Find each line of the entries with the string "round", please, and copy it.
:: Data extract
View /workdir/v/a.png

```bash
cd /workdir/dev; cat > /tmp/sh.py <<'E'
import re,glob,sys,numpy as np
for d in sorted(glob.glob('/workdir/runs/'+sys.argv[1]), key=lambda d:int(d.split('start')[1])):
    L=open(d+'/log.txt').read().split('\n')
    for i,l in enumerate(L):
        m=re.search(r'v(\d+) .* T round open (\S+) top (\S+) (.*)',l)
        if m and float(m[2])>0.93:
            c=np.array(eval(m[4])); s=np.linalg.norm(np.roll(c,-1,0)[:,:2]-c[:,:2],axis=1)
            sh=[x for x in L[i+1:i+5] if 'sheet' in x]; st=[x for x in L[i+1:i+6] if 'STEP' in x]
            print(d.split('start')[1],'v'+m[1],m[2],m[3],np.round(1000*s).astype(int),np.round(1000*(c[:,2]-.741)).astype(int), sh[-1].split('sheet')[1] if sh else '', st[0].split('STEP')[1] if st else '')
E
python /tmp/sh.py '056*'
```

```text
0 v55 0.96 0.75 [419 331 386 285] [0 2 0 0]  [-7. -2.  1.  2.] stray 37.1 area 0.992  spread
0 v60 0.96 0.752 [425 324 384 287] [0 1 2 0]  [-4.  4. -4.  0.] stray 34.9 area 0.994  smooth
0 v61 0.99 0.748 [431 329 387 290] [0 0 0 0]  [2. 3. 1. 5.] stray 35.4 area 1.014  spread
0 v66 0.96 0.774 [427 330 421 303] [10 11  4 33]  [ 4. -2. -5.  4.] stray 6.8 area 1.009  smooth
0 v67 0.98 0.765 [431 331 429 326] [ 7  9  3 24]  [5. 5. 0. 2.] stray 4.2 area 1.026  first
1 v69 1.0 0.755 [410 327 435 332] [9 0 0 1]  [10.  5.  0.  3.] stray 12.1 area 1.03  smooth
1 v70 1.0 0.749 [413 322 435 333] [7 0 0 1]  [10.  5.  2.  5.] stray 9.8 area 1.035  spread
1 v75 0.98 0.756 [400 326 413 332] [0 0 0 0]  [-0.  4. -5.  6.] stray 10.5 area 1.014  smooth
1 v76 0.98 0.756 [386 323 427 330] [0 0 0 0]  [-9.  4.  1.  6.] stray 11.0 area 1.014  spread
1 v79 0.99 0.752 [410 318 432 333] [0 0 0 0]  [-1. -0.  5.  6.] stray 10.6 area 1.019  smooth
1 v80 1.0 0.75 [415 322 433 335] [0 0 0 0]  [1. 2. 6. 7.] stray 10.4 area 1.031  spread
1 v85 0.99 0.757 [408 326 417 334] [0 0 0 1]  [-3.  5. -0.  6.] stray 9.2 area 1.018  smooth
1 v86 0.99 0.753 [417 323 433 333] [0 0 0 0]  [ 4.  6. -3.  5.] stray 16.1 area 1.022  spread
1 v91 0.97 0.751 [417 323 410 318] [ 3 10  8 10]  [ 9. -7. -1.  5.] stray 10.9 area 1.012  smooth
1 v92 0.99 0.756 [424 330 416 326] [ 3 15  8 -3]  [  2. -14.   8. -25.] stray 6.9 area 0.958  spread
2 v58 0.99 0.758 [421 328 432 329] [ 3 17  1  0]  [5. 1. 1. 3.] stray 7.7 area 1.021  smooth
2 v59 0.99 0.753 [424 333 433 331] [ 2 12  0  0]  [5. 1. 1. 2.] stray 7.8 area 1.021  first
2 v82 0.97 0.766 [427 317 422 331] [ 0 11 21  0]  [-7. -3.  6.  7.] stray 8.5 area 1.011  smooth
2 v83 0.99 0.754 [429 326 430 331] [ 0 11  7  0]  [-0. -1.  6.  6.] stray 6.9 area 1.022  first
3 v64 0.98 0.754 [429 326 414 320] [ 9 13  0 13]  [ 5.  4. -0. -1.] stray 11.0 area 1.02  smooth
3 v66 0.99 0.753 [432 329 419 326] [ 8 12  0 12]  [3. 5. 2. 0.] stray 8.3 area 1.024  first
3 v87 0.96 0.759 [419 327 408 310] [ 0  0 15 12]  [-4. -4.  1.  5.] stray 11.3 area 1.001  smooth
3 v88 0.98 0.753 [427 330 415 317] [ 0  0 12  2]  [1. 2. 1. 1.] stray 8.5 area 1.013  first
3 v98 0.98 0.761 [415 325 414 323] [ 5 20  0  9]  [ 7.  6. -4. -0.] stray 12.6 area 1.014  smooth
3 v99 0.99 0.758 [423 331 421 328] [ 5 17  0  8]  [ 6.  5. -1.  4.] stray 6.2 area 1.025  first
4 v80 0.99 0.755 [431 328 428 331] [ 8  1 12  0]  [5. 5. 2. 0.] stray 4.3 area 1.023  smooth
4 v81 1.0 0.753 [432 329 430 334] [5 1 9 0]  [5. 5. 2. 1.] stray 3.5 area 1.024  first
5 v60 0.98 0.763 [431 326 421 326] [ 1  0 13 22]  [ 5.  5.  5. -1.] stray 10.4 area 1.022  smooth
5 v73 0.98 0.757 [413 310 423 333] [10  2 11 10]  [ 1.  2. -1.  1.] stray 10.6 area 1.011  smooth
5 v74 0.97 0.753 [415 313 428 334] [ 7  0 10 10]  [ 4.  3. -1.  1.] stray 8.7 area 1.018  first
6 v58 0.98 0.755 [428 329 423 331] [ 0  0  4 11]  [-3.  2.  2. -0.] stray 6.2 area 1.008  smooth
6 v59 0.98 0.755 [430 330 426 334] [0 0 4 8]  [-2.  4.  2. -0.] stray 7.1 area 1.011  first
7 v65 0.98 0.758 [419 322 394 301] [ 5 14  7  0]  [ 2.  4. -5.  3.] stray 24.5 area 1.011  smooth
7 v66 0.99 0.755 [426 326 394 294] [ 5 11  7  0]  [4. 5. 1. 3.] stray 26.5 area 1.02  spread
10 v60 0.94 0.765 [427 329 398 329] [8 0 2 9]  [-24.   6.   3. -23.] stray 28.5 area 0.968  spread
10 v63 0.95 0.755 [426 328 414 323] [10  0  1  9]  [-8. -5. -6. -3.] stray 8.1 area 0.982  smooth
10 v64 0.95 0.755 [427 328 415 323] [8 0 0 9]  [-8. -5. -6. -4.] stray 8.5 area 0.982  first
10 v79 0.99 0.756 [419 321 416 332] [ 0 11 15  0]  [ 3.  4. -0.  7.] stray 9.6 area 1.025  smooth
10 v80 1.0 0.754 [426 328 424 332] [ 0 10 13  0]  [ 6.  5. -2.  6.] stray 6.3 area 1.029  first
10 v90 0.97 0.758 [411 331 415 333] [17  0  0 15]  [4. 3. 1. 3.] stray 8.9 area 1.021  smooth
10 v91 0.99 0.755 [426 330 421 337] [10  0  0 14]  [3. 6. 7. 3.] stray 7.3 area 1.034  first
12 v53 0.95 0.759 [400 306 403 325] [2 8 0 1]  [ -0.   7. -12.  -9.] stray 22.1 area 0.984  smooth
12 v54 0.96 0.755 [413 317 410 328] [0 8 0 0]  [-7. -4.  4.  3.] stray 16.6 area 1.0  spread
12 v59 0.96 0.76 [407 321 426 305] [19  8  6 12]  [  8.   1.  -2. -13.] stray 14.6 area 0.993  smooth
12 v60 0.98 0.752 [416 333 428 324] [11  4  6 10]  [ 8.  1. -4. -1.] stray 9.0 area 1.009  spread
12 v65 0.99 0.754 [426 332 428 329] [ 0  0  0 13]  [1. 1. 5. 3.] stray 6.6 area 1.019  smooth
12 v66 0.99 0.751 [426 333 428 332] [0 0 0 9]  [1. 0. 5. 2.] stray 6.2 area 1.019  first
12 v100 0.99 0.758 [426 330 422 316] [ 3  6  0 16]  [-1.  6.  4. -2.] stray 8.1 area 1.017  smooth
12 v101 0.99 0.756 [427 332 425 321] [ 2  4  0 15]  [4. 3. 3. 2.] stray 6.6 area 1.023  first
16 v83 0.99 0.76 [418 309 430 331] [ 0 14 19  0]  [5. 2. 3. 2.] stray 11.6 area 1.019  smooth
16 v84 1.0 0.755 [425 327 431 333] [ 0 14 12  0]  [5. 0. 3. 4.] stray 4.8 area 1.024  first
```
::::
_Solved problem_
        m=re.search(r'v(\d+) .* T round open (\S+) top (\S+) (.*)',l)
            print(d.split('start')[1],'v'+m[1],m[2],m[3],np.round(1000*s).astype(int),np.round(1000*(c[:,2]-.741)).astype(int), sh[-1].split('sheet')[1] if sh else '', st[0].split('STEP')[1] if st else '')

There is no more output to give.